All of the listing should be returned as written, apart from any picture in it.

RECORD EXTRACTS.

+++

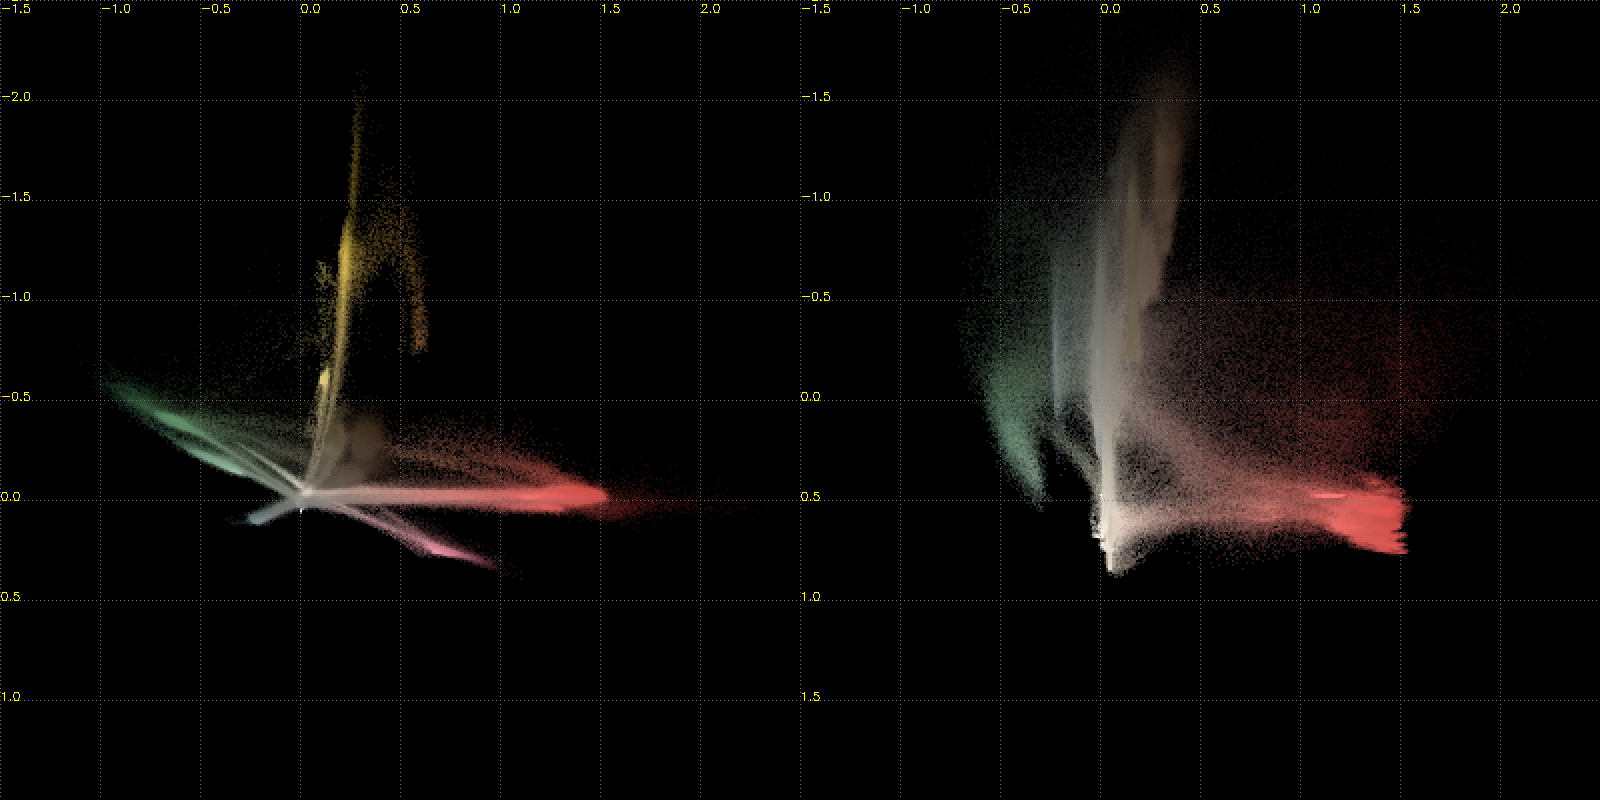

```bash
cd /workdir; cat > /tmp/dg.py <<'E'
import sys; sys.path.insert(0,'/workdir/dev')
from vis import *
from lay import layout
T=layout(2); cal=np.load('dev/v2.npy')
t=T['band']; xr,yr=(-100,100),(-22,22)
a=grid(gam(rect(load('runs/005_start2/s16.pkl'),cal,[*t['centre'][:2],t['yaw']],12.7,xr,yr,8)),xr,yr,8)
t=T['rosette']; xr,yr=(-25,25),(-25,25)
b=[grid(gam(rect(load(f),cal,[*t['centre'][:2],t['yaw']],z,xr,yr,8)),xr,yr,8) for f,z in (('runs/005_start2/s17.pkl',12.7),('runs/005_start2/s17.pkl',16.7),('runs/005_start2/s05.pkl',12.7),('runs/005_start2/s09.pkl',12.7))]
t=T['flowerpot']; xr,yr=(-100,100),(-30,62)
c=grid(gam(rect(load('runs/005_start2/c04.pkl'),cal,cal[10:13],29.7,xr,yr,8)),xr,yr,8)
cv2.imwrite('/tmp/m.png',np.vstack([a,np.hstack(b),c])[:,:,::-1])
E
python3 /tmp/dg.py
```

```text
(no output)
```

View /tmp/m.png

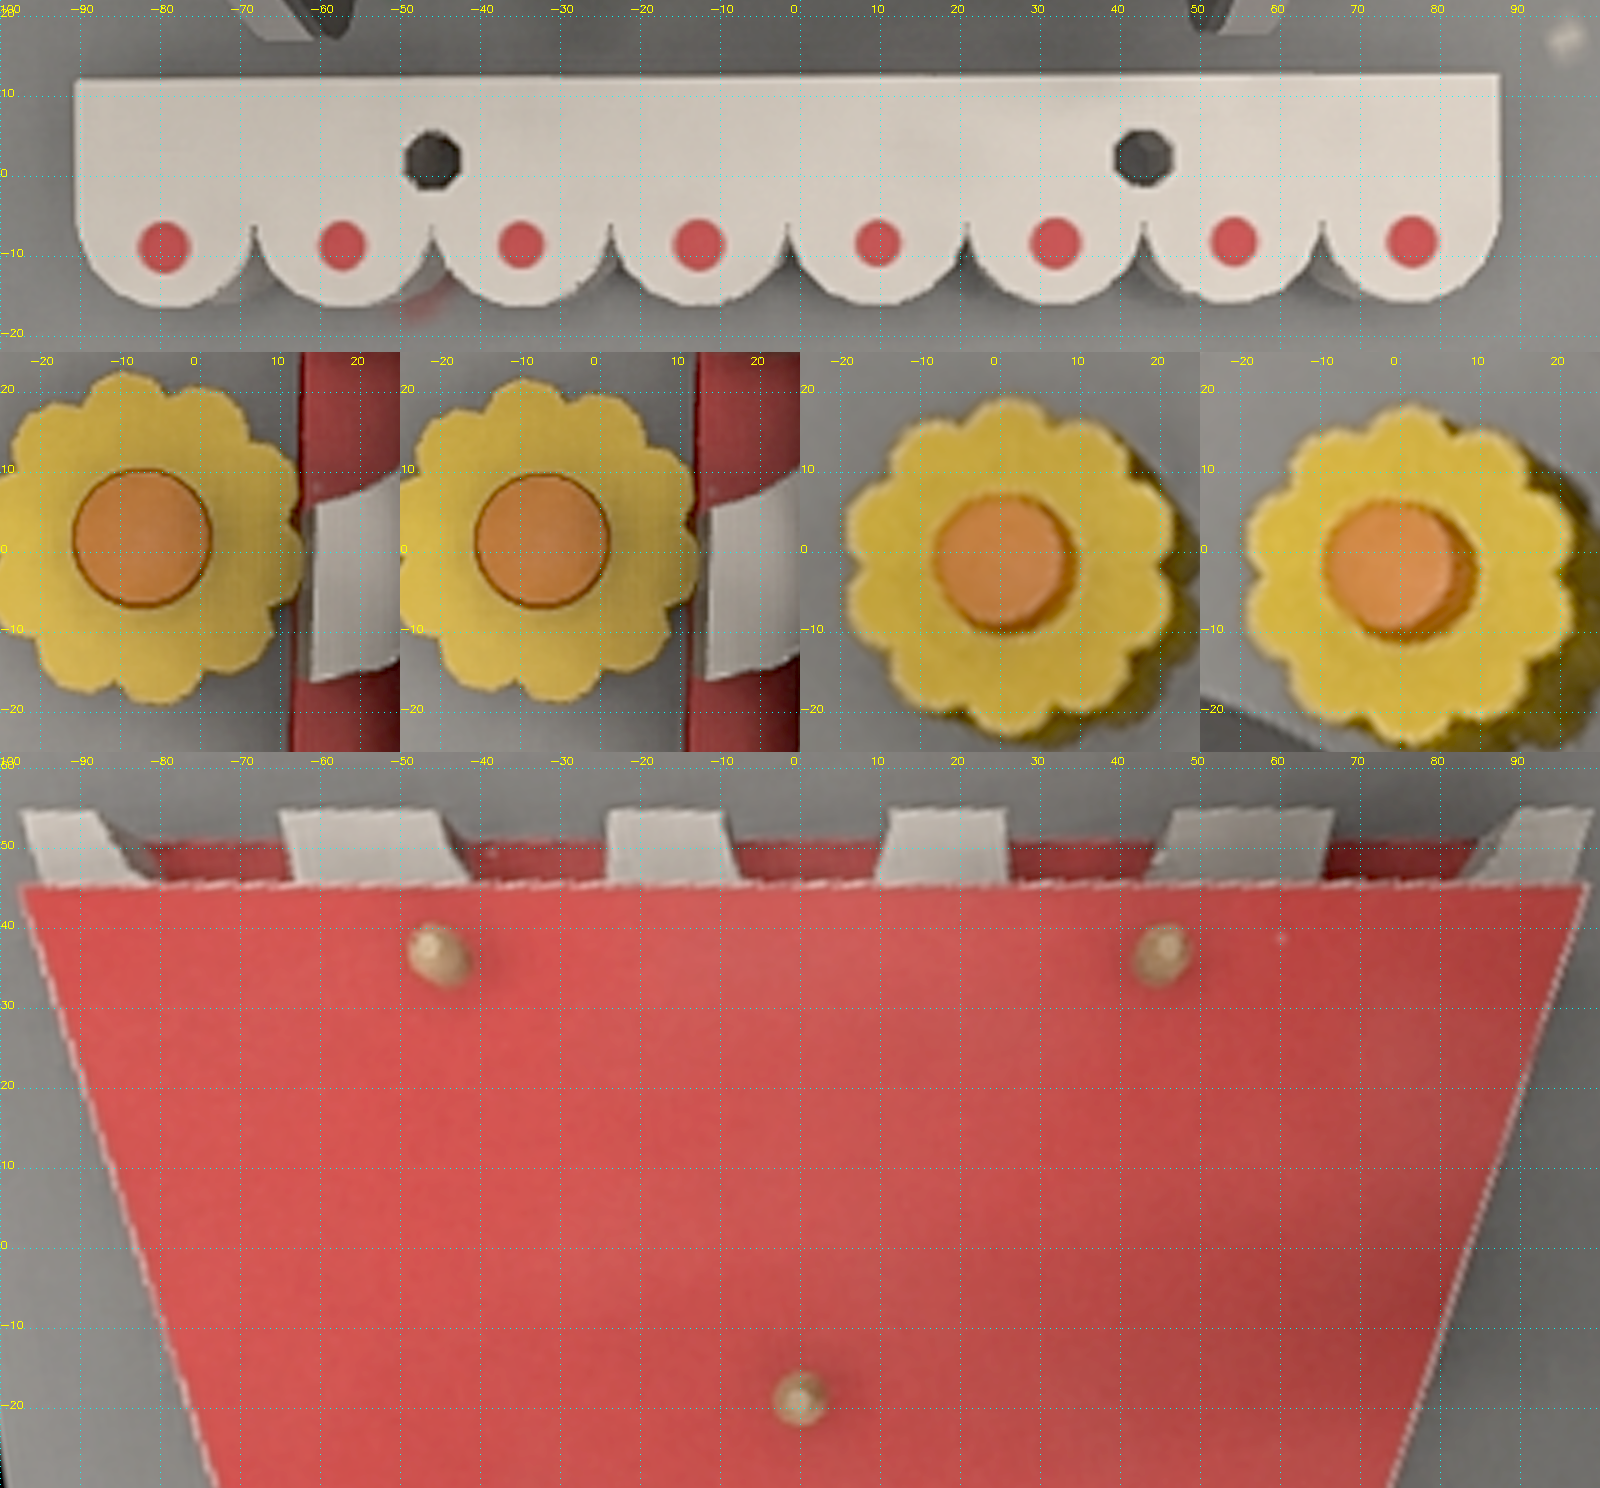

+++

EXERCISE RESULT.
```bash
cd /workdir; cat > /tmp/dg.py <<'E'
import sys; sys.path.insert(0,'/workdir/dev')
from vis import *
from lay import layout
T=layout(2); cal=np.load('dev/v2.npy')
t=T['band']; xr,yr=(-100,100),(-22,22)
a=grid(gam(rect(load('runs/005_start2/s16.pkl'),cal,[*t['centre'][:2],t['yaw']],12.7,xr,yr,8)),xr,yr,8)
t=T['rosette']; xr,yr=(-25,25),(-25,25)
b=[grid(gam(rect(load(f),cal,[*t['centre'][:2],t['yaw']],z,xr,yr,8)),xr,yr,8) for f,z in (('runs/005_start2/s17.pkl',12.7),('runs/005_start2/s17.pkl',16.7),('runs/005_start2/s05.pkl',12.7),('runs/005_start2/s09.pkl',12.7))]
t=T['flowerpot']; xr,yr=(-100,100),(-30,62)
c=grid(gam(rect(load('runs/005_start2/c04.pkl'),cal,cal[10:13],29.7,xr,yr,8)),xr,yr,8)
cv2.imwrite('/tmp/m.png',np.vstack([a,np.hstack(b),c])[:,:,::-1])
E
python3 /tmp/dg.py
```

```text
(no output)
```

View /tmp/m.png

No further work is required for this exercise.